Children playing at A Tu Village in the central province of Quang Nam
In an ethnic minority Co Tu village in the central province of Quang Nam, locals exchange goods directly without using money rendering the medium most of the world has for centuries seen as indispensable, nearly useless.
Tongol Yeng, 55, the patriarch of A Tu Village, which is naturally isolated from the outside world due to its surrounding forests and mountains and limited infrastructure, said while in the deltas people can by many things with money, locals "do not know what to do with money."
He said they grow enough rice, cassava, corn and other crops, as well as raise chickens, pigs and other livestock, to meet local demand.
If local people need anything, from a knife to some salt, they can barter with cassava or corn in order to obtain it, he added.
"What's money for? We live and grow up here without money."
Yeng's claim was echoed by other locals' headshaking when asked if they had money. They said they also exchange produce for monosodium glutamate, soap and other necessities.
Tongol Huong, 30, a rice farmer, said with a bottle of bee honey or ginseng roots gathered in the forest he can get enough rice and salt to last him until his next rice harvest.
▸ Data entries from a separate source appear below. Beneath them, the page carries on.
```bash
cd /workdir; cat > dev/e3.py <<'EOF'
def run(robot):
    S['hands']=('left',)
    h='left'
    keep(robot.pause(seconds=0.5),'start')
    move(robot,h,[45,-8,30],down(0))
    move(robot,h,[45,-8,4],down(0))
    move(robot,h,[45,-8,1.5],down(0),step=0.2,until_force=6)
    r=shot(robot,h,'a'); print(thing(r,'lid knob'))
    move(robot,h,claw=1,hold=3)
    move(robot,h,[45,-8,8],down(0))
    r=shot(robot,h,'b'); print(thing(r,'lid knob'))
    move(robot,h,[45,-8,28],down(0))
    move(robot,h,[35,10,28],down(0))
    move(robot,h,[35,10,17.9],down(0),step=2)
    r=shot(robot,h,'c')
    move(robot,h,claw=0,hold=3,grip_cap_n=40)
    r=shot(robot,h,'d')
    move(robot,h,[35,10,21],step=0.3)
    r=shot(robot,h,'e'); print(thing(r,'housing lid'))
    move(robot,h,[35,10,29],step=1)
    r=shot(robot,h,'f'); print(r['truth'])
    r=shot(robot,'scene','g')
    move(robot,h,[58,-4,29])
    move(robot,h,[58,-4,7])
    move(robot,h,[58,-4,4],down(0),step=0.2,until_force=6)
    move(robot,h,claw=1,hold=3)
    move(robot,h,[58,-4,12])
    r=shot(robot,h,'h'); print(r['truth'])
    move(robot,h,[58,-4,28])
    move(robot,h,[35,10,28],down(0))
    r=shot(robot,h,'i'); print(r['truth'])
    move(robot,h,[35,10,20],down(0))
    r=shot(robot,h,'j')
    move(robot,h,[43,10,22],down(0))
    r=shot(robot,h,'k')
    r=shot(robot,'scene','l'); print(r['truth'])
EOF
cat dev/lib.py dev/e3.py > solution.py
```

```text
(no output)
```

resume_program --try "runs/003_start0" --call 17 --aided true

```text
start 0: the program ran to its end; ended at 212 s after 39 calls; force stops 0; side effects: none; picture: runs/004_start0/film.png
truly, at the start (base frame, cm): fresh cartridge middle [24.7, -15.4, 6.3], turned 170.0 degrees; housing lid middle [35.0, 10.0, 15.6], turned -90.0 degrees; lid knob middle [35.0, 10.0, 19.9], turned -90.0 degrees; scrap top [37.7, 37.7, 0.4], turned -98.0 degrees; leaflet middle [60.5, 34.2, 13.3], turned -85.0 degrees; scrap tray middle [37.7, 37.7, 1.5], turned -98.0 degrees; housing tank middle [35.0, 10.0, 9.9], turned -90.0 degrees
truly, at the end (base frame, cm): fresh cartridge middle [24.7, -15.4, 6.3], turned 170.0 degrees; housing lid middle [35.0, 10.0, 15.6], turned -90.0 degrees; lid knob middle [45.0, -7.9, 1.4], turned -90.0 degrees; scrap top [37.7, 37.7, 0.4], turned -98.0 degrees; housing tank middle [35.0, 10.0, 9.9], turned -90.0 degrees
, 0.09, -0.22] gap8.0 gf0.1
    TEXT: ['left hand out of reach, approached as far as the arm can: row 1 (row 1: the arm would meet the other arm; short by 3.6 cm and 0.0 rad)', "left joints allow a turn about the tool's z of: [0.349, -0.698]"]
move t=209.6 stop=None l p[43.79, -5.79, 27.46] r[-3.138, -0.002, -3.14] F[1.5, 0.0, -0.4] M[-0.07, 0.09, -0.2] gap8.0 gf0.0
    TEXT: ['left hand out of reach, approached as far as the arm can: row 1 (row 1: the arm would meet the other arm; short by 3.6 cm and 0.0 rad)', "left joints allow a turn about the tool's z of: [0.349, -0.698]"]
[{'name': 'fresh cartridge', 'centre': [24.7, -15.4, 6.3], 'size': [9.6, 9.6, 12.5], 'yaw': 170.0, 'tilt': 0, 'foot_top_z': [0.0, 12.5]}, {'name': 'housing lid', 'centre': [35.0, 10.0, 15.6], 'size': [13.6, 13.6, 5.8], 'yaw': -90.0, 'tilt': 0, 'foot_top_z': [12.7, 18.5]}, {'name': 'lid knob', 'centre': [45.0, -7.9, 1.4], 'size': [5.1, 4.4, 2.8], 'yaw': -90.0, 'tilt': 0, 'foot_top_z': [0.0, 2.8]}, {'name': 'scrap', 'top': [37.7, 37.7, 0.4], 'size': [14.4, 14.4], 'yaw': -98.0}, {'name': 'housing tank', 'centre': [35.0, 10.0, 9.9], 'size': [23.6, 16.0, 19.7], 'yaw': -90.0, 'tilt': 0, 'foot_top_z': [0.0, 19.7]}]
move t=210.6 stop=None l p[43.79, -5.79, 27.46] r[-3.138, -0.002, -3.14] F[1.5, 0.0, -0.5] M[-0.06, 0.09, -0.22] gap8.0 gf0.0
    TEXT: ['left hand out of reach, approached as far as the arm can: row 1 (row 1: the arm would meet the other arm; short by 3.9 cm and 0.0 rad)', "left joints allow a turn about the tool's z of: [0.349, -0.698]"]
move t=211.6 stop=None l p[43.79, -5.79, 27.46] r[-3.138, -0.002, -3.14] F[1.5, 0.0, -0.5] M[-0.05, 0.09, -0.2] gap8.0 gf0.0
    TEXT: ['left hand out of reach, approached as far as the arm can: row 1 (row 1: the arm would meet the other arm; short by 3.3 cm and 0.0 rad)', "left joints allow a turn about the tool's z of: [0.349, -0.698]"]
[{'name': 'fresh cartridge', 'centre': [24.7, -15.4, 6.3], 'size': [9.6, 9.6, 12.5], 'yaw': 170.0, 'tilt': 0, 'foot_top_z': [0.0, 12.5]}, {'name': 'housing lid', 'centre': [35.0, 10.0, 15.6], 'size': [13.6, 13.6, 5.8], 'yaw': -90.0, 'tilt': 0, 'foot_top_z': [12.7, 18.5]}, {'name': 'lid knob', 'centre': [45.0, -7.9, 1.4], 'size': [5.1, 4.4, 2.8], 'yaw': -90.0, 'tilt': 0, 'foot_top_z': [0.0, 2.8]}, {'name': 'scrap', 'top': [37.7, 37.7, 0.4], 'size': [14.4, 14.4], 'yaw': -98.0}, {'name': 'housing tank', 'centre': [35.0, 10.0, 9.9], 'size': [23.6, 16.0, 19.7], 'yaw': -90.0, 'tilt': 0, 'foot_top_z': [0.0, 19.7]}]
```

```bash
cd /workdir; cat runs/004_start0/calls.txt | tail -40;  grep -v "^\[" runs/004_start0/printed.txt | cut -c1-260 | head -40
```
"Sometimes, when we run out of salt, I give them a dog for it," he said.
According to Poloong Thi Nhat, 21, who runs a grocery store in the village, the main commodity here is salt, which people trade cassava and corn for every day.
Men often trade ginseng and honey for sweets, fish and rice wine, she said, adding that she then exchanges the items at a store in the center of Ch'om Commune for more goods to trade at her village.
Such barter systems are not restricted to A Tu Village.
Yeng said when he was young he often went to Ka Don Village in Sekong Province, Laos, which can be reached within an hour by foot, to exchange agates for tut, a kind of brocade.
During the visits, he has made friends with many people in the Lao village, which allows him to exchange his farm produce for pigs, chickens and even cows when rice crops are poor.
"Whenever we lack something, we go to their village and make an exchange, instead of selling. We don't see the point in taking money for it," he said.